In the second half of the 1960s, the generation who had been children during WWII, came of age and naturally wanted to know about the Third Reich and what their parents had done during that time. Again perfectly understandable, but unfortunately in their quest for the truth they broke German pop culture by demanding that everything must always be critical and deal with the Nazi era as they saw it. They also managed to drive the next generation, those who were born in the 1960s and 1970s, away from German pop culture altogether, because it was always just about Nazis and WWII and no one wants to hear about that all the time.
Never mind that the claim that Romanhefte are completely escapist and never ever address real world issues is bogus, because they absolutely do. Ditto for movies from the postwar era. For example, the remarkable Gerty Schiede who turned to writing Romanhefte after her husband died in the 1960s and left her a widow with five children has addressed issues such as AIDS, teen pregnancy, abortion, etc… in her Dr. Norden medical romances. She also said that the publisher never tried to stop her.

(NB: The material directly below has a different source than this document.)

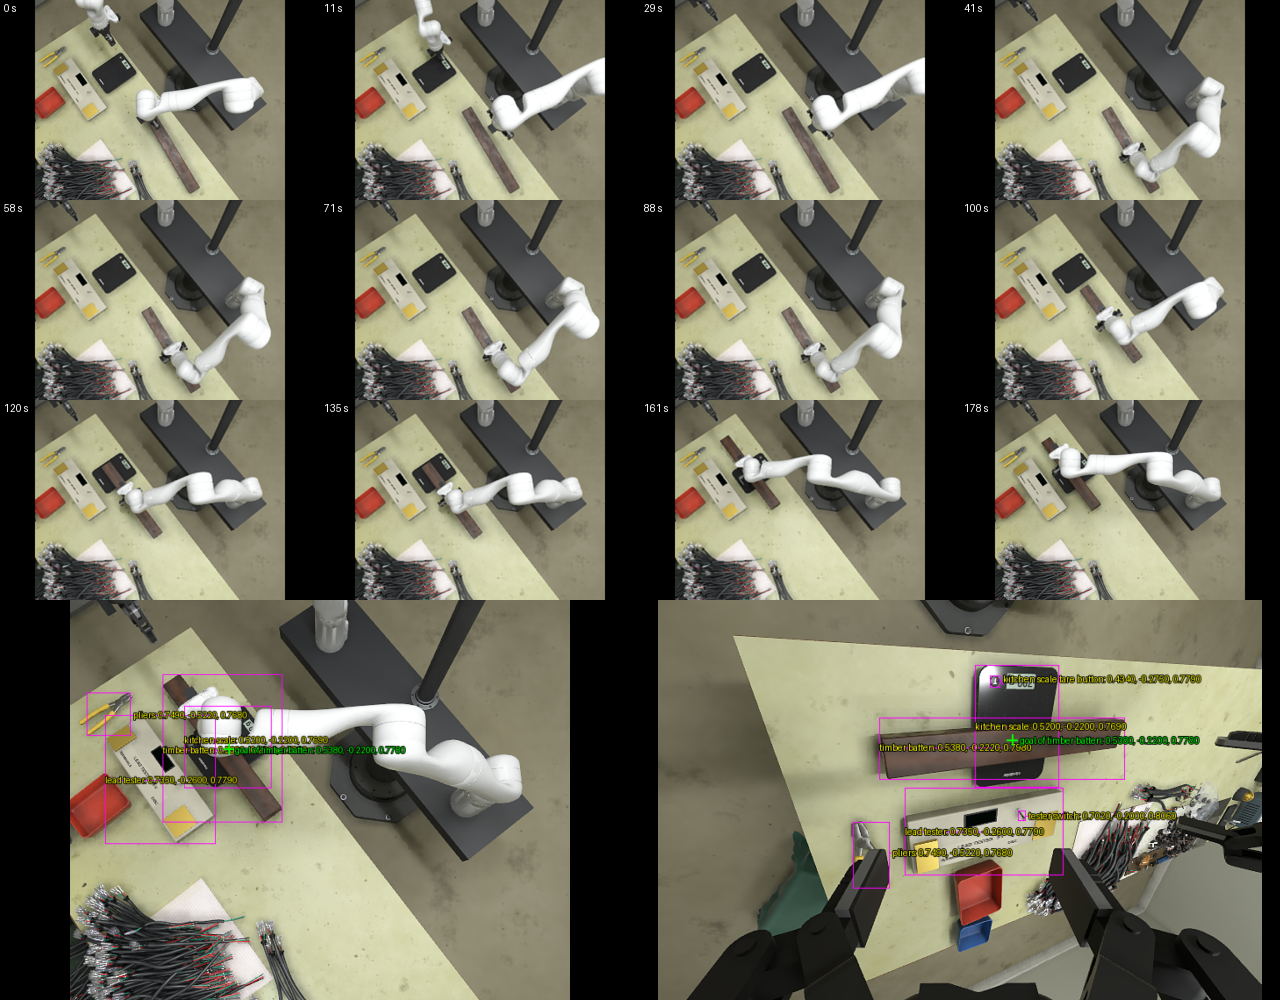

Coincidentally, it’s very common that Romanhefte were passed on to other readers and swapped. For something that was made so cheaply, they lasted surprisingly long as well. And they certainly weren’t considered disposable by their target audience. According to a study from the 1970s, every single Romanheft was read by 8 people. Most cities and towns had Romanheft exchanges, where people could take old Romanhefte and swap them for new titles. Many of them were connected to comic shops, which meant that you regularly saw little old ladies venturing into the normally masculine domain of comic shops to get their weekly or monthly Romanheft haul. Amazingly, the geeks and the little old ladies happily coexisted.
BTW, I like the idea that some Romanhefte made it to the US and were similarly passed around and cherished over there.